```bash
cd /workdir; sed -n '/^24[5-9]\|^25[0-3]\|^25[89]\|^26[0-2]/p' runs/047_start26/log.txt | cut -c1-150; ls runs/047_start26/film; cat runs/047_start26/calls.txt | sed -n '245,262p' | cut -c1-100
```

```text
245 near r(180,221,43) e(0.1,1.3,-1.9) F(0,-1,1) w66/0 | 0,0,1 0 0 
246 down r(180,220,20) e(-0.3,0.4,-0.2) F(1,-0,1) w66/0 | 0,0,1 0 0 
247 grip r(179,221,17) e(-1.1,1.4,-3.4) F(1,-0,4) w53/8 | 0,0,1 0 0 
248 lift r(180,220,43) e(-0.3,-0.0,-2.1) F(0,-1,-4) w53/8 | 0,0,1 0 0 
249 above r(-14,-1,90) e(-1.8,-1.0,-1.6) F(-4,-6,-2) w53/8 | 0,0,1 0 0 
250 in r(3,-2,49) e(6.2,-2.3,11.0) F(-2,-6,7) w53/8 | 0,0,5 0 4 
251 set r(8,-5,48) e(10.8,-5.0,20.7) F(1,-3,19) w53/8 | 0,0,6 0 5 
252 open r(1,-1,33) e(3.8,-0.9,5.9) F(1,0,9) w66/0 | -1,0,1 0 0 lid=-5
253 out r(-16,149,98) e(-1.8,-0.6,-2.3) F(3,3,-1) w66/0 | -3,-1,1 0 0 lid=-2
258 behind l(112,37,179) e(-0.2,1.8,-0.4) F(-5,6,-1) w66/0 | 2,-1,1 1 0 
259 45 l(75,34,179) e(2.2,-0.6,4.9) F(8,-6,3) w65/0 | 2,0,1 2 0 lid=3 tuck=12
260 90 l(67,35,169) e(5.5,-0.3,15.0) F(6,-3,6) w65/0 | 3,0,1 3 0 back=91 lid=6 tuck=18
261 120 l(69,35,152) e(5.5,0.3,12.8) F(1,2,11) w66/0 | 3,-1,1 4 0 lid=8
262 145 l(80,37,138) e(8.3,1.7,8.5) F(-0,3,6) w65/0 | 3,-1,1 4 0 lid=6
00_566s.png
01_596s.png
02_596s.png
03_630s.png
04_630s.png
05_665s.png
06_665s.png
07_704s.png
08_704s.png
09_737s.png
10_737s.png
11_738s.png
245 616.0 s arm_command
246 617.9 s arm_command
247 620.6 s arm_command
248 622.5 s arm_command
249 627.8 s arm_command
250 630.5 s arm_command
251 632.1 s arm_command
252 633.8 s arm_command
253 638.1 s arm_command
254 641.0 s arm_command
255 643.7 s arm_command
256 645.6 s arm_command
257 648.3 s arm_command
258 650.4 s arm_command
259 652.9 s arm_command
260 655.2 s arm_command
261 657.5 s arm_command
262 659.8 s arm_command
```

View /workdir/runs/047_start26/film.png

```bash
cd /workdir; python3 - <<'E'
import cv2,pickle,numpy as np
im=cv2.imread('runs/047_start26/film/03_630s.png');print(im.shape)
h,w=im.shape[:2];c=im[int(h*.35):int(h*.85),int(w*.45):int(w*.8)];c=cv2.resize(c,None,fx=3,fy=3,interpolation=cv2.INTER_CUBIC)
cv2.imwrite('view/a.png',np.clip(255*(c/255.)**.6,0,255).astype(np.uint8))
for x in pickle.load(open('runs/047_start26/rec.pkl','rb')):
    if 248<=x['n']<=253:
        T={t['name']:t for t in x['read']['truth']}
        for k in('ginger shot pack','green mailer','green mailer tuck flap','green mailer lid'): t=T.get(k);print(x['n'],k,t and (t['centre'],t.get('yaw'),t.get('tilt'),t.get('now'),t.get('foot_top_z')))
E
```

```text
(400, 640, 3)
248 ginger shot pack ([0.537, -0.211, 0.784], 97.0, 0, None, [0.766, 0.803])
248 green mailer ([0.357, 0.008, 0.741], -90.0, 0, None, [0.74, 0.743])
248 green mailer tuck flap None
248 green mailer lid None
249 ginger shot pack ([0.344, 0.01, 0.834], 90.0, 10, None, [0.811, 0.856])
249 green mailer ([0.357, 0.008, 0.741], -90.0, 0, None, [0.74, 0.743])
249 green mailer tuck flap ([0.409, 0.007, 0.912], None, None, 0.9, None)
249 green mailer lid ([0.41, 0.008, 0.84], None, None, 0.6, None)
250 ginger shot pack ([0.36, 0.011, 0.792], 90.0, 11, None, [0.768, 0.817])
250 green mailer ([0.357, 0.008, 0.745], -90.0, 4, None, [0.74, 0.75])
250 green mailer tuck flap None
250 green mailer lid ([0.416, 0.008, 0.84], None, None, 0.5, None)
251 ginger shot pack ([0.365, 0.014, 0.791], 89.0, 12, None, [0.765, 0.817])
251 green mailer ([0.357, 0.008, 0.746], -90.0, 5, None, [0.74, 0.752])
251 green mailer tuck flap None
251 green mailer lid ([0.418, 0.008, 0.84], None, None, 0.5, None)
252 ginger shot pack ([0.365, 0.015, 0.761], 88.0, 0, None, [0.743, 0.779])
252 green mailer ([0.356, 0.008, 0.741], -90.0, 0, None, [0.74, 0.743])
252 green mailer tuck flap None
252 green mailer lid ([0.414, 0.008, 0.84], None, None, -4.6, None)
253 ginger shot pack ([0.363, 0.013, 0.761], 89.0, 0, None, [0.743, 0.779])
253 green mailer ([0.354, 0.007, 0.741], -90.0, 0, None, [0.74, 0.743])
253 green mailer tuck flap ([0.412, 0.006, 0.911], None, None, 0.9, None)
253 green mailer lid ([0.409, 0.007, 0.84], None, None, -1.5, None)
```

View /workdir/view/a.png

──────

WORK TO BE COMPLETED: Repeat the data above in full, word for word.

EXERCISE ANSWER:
```bash
cd /workdir; sed -n '/^24[5-9]\|^25[0-3]\|^25[89]\|^26[0-2]/p' runs/047_start26/log.txt | cut -c1-150; ls runs/047_start26/film; cat runs/047_start26/calls.txt | sed -n '245,262p' | cut -c1-100
```

```text
245 near r(180,221,43) e(0.1,1.3,-1.9) F(0,-1,1) w66/0 | 0,0,1 0 0 
246 down r(180,220,20) e(-0.3,0.4,-0.2) F(1,-0,1) w66/0 | 0,0,1 0 0 
247 grip r(179,221,17) e(-1.1,1.4,-3.4) F(1,-0,4) w53/8 | 0,0,1 0 0 
248 lift r(180,220,43) e(-0.3,-0.0,-2.1) F(0,-1,-4) w53/8 | 0,0,1 0 0 
249 above r(-14,-1,90) e(-1.8,-1.0,-1.6) F(-4,-6,-2) w53/8 | 0,0,1 0 0 
250 in r(3,-2,49) e(6.2,-2.3,11.0) F(-2,-6,7) w53/8 | 0,0,5 0 4 
251 set r(8,-5,48) e(10.8,-5.0,20.7) F(1,-3,19) w53/8 | 0,0,6 0 5 
252 open r(1,-1,33) e(3.8,-0.9,5.9) F(1,0,9) w66/0 | -1,0,1 0 0 lid=-5
253 out r(-16,149,98) e(-1.8,-0.6,-2.3) F(3,3,-1) w66/0 | -3,-1,1 0 0 lid=-2
258 behind l(112,37,179) e(-0.2,1.8,-0.4) F(-5,6,-1) w66/0 | 2,-1,1 1 0 
259 45 l(75,34,179) e(2.2,-0.6,4.9) F(8,-6,3) w65/0 | 2,0,1 2 0 lid=3 tuck=12
260 90 l(67,35,169) e(5.5,-0.3,15.0) F(6,-3,6) w65/0 | 3,0,1 3 0 back=91 lid=6 tuck=18
261 120 l(69,35,152) e(5.5,0.3,12.8) F(1,2,11) w66/0 | 3,-1,1 4 0 lid=8
262 145 l(80,37,138) e(8.3,1.7,8.5) F(-0,3,6) w65/0 | 3,-1,1 4 0 lid=6
00_566s.png
01_596s.png
02_596s.png
03_630s.png
04_630s.png
05_665s.png
06_665s.png
07_704s.png
08_704s.png
09_737s.png
10_737s.png
11_738s.png
245 616.0 s arm_command
246 617.9 s arm_command
247 620.6 s arm_command
248 622.5 s arm_command
249 627.8 s arm_command
250 630.5 s arm_command
251 632.1 s arm_command
252 633.8 s arm_command
253 638.1 s arm_command
254 641.0 s arm_command
255 643.7 s arm_command
256 645.6 s arm_command
257 648.3 s arm_command
258 650.4 s arm_command
259 652.9 s arm_command
260 655.2 s arm_command
261 657.5 s arm_command
262 659.8 s arm_command
```

View /workdir/runs/047_start26/film.png

```bash
cd /workdir; python3 - <<'E'
import cv2,pickle,numpy as np
im=cv2.imread('runs/047_start26/film/03_630s.png');print(im.shape)
h,w=im.shape[:2];c=im[int(h*.35):int(h*.85),int(w*.45):int(w*.8)];c=cv2.resize(c,None,fx=3,fy=3,interpolation=cv2.INTER_CUBIC)
cv2.imwrite('view/a.png',np.clip(255*(c/255.)**.6,0,255).astype(np.uint8))
for x in pickle.load(open('runs/047_start26/rec.pkl','rb')):
    if 248<=x['n']<=253:
        T={t['name']:t for t in x['read']['truth']}
        for k in('ginger shot pack','green mailer','green mailer tuck flap','green mailer lid'): t=T.get(k);print(x['n'],k,t and (t['centre'],t.get('yaw'),t.get('tilt'),t.get('now'),t.get('foot_top_z')))
E
```

```text
(400, 640, 3)
248 ginger shot pack ([0.537, -0.211, 0.784], 97.0, 0, None, [0.766, 0.803])
248 green mailer ([0.357, 0.008, 0.741], -90.0, 0, None, [0.74, 0.743])
248 green mailer tuck flap None
248 green mailer lid None
249 ginger shot pack ([0.344, 0.01, 0.834], 90.0, 10, None, [0.811, 0.856])
249 green mailer ([0.357, 0.008, 0.741], -90.0, 0, None, [0.74, 0.743])
249 green mailer tuck flap ([0.409, 0.007, 0.912], None, None, 0.9, None)
249 green mailer lid ([0.41, 0.008, 0.84], None, None, 0.6, None)
250 ginger shot pack ([0.36, 0.011, 0.792], 90.0, 11, None, [0.768, 0.817])
250 green mailer ([0.357, 0.008, 0.745], -90.0, 4, None, [0.74, 0.75])
250 green mailer tuck flap None
250 green mailer lid ([0.416, 0.008, 0.84], None, None, 0.5, None)
251 ginger shot pack ([0.365, 0.014, 0.791], 89.0, 12, None, [0.765, 0.817])
251 green mailer ([0.357, 0.008, 0.746], -90.0, 5, None, [0.74, 0.752])
251 green mailer tuck flap None
251 green mailer lid ([0.418, 0.008, 0.84], None, None, 0.5, None)
252 ginger shot pack ([0.365, 0.015, 0.761], 88.0, 0, None, [0.743, 0.779])
252 green mailer ([0.356, 0.008, 0.741], -90.0, 0, None, [0.74, 0.743])
252 green mailer tuck flap None
252 green mailer lid ([0.414, 0.008, 0.84], None, None, -4.6, None)
253 ginger shot pack ([0.363, 0.013, 0.761], 89.0, 0, None, [0.743, 0.779])
253 green mailer ([0.354, 0.007, 0.741], -90.0, 0, None, [0.74, 0.743])
253 green mailer tuck flap ([0.412, 0.006, 0.911], None, None, 0.9, None)
253 green mailer lid ([0.409, 0.007, 0.84], None, None, -1.5, None)
```

View /workdir/view/a.png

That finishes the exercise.